The two friends settled back into their chairs in satisfaction and continued to speculate about the state of the world.
"That Aegyptus place was quite a party at the Gathering of Nations Bill. Seems they've really started to come out of their shells since the leader of the Sutekh cult became Pharaoh."
"Yeah. Last I heard, they were sending people left right and centre to go and visit other nations. Sounds a bit dodgy if you ask me."
"You're not wrong there mate. I also heard som Muarabian called Abdullah was seen selling the pyramid to Orcus. They're all a bit suspect if you want my opinion."
"Well, I'll tell you Frank. Them Aegypt fellas are going to get a shock. There's all sorts going on."
"Like what Bill?"
"Well. Seems them rate Creatures, Skaven I think, are getting organised and are planning some sort of Grand Council. The Alchemists are looking for Balrog Blood for some sort of potion, and you know the Aegyptians were the last to use a Balrog, so I'm sure they'll be having a little tete-a-tete."
"The Beastmen, apparently have been raiding Cymrja and having 'Knowledge' of the local sheep, if you know what I mean." Bill gave a knwoing wink to Frank. "The family Thorne are trying to bring about the end of the world, again. The Gryphons are still having problems with this White Rose bloke, who seems to have taken over half of their country, including a lot of their vineyards."
"And to make things worse, I've heard, only heard mind you that the new leader of the Harts is related to the scum sucking demon spawn of foul and vile putresence."
"Who?" asked Frank "Corvus?"
"Nooo" replied Bill, "Matron Mother Kerish'Mor."
"I dunno mate, no-one's that unlucky. Anyway, I've heard these Aegyptains have got nothing to worry about. You see, I've heard rumours of a nasty secret organisation they've got called, 'The Scarabs'. Very nasty apparently, very nasty."

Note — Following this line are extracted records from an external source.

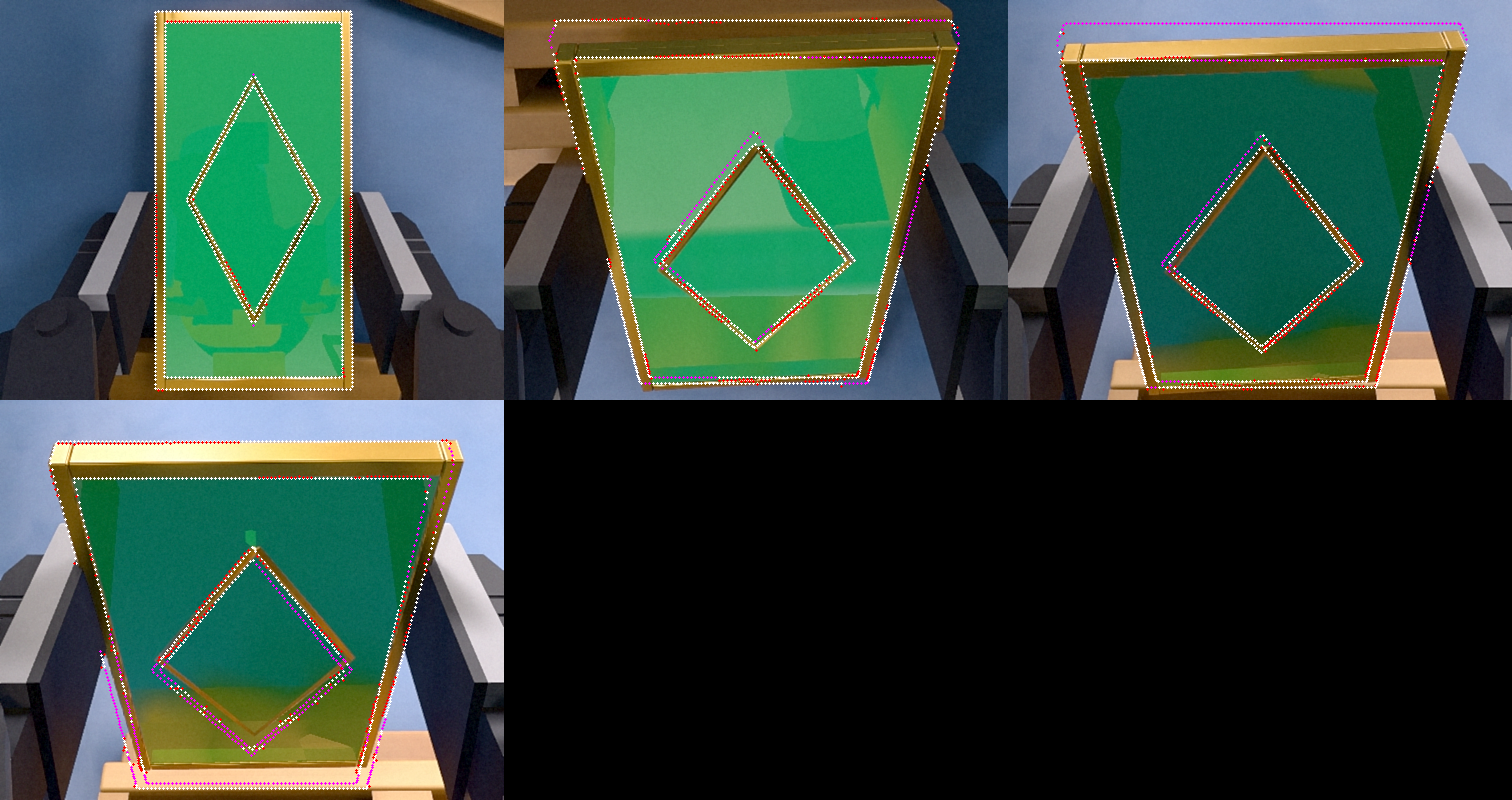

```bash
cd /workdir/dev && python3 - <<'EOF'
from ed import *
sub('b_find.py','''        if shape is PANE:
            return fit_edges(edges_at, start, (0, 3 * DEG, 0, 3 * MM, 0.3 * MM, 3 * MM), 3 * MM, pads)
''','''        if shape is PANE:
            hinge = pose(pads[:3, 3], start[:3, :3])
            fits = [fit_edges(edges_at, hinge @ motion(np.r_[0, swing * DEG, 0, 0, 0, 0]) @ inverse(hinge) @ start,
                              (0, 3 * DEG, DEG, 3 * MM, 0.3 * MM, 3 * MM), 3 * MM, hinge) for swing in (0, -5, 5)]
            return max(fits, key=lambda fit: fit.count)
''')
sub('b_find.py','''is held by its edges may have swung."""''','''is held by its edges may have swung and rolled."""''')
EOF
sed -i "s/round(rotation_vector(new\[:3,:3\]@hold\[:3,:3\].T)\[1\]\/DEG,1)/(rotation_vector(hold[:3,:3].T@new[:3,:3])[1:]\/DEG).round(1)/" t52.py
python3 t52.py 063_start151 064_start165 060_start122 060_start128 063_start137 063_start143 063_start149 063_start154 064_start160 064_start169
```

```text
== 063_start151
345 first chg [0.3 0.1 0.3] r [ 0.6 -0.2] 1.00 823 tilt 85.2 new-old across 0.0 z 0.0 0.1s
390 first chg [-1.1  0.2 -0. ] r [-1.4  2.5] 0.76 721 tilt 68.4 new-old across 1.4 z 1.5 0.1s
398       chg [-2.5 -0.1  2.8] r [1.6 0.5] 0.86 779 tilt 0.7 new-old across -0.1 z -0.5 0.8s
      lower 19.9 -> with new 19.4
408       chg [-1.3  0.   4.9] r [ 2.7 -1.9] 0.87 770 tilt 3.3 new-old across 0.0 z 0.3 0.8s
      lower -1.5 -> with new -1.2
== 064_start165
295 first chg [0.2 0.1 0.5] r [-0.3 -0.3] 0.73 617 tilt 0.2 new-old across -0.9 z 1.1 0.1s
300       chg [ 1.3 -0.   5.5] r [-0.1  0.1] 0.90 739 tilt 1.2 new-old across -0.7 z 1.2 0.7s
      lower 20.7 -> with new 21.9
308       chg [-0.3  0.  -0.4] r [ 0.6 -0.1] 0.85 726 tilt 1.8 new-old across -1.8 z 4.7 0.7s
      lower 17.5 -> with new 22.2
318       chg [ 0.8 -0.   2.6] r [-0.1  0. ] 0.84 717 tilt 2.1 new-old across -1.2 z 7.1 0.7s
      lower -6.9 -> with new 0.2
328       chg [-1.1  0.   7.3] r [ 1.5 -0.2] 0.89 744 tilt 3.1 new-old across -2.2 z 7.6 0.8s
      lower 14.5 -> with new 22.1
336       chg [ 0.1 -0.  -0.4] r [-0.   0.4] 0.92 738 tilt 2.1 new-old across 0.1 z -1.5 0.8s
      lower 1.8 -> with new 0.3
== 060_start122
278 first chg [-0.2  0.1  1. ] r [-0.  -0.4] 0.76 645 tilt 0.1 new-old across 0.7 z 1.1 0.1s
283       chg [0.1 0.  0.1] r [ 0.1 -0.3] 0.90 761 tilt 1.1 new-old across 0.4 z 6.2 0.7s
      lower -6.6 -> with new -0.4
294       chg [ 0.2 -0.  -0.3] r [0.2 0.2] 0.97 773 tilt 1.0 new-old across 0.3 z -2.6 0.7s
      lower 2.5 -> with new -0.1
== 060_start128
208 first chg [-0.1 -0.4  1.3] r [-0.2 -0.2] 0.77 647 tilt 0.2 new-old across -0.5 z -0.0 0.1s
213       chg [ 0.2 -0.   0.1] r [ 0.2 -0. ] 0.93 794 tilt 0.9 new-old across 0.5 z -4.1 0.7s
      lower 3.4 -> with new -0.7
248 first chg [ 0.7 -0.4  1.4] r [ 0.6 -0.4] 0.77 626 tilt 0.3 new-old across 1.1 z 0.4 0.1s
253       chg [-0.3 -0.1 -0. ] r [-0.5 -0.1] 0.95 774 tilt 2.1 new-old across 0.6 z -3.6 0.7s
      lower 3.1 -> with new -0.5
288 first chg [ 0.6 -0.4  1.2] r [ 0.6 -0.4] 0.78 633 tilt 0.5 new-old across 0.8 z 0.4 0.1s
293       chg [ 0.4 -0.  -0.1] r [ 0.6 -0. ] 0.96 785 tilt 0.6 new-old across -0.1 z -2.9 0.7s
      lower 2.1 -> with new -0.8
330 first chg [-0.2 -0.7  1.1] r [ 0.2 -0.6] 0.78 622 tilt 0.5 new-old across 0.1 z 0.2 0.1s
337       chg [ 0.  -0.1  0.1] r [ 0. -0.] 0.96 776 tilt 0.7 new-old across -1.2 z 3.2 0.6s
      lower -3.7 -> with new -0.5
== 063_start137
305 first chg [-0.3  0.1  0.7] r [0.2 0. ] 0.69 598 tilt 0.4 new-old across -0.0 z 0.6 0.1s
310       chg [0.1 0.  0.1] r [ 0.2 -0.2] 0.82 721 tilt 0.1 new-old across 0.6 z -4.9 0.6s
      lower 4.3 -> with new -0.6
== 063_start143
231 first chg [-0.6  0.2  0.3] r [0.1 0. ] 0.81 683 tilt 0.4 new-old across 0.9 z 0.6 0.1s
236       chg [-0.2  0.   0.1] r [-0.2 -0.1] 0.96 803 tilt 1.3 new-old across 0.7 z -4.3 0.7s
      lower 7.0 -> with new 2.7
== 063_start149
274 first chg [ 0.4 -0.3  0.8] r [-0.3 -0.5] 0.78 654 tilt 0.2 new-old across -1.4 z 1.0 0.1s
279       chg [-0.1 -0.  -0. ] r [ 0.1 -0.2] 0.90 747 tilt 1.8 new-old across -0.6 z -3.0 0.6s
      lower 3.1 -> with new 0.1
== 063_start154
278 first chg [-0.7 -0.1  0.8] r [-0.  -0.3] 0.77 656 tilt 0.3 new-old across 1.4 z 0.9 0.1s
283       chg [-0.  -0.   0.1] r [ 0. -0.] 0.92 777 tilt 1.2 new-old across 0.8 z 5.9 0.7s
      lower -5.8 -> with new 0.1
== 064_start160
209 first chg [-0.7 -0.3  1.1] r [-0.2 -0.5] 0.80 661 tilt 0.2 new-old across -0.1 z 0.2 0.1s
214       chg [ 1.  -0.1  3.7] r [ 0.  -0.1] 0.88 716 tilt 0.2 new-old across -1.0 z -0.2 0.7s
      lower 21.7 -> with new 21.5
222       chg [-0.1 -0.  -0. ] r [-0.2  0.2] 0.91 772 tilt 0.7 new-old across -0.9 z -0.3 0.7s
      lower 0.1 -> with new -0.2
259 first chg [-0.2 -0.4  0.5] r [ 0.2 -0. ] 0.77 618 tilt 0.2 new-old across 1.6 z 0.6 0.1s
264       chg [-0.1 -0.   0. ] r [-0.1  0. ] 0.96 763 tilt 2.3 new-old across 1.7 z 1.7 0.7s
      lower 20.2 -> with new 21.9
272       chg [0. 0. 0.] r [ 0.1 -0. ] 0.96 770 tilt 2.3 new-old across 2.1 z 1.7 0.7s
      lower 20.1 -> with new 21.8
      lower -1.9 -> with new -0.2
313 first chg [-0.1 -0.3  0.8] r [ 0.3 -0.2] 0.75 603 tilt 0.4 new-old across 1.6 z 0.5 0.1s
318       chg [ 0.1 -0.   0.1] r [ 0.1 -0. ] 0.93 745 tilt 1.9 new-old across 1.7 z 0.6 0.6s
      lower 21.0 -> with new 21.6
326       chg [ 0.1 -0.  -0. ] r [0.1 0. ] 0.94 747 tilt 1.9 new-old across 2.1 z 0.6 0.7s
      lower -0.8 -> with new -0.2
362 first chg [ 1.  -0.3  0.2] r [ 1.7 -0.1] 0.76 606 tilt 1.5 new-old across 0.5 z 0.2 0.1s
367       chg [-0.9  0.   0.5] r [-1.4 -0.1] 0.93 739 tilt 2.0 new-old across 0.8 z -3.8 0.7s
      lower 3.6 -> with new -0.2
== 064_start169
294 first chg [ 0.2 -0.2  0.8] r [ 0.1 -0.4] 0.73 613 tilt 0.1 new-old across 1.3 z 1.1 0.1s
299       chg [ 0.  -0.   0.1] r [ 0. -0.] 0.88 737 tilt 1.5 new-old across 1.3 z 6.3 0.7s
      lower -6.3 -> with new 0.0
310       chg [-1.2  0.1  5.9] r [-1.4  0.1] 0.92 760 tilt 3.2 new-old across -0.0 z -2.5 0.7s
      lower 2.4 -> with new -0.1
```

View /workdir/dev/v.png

"What do they do then Frank?" Asked Bill, his interest piqued.
"Nasty stuff."
"What sort of nasty stuff Frank?"
Frank looked around furtively and gestured Bill to move closer. When the two were inches apart Frank whispered in Bills ear.
"Secret nasty stuff, Bill" Frank said, nodding knowingly.
Bill looked sceptically at his friend, then sat back. Frank reached for his pint and said;
"A toast, Bill. To all the new leaders of nations, all the established ones and all the ones since past and Papewaio being stranded on Holy Isle with the Lions!"
The two friends clunked tankards and together as one said;
"May the ancestors bring them all they deserve!" The two friends drank deeply as outside, the wind blew cold.
Meanwhile back in the corner with the cloak Imp, a flurry of garment movement brings our attention back to "Inchy".
You'll be surprised at what you come across rummaging in people's pockets, some rather icky things at times. Lumps of left over food make a nice addition to his diet, bits of fluff collected make nice bedding for his pet rat. On the odd lucky occasion he finds a trinket of value, it soon disappears.
"Hold on, this is only a dirty old copper!" An exclamation comes from under the coats. "Rip off if you ask me, my tips are getting less every night. Can't buy half of the things I used to for an old copper." The coats go quiet!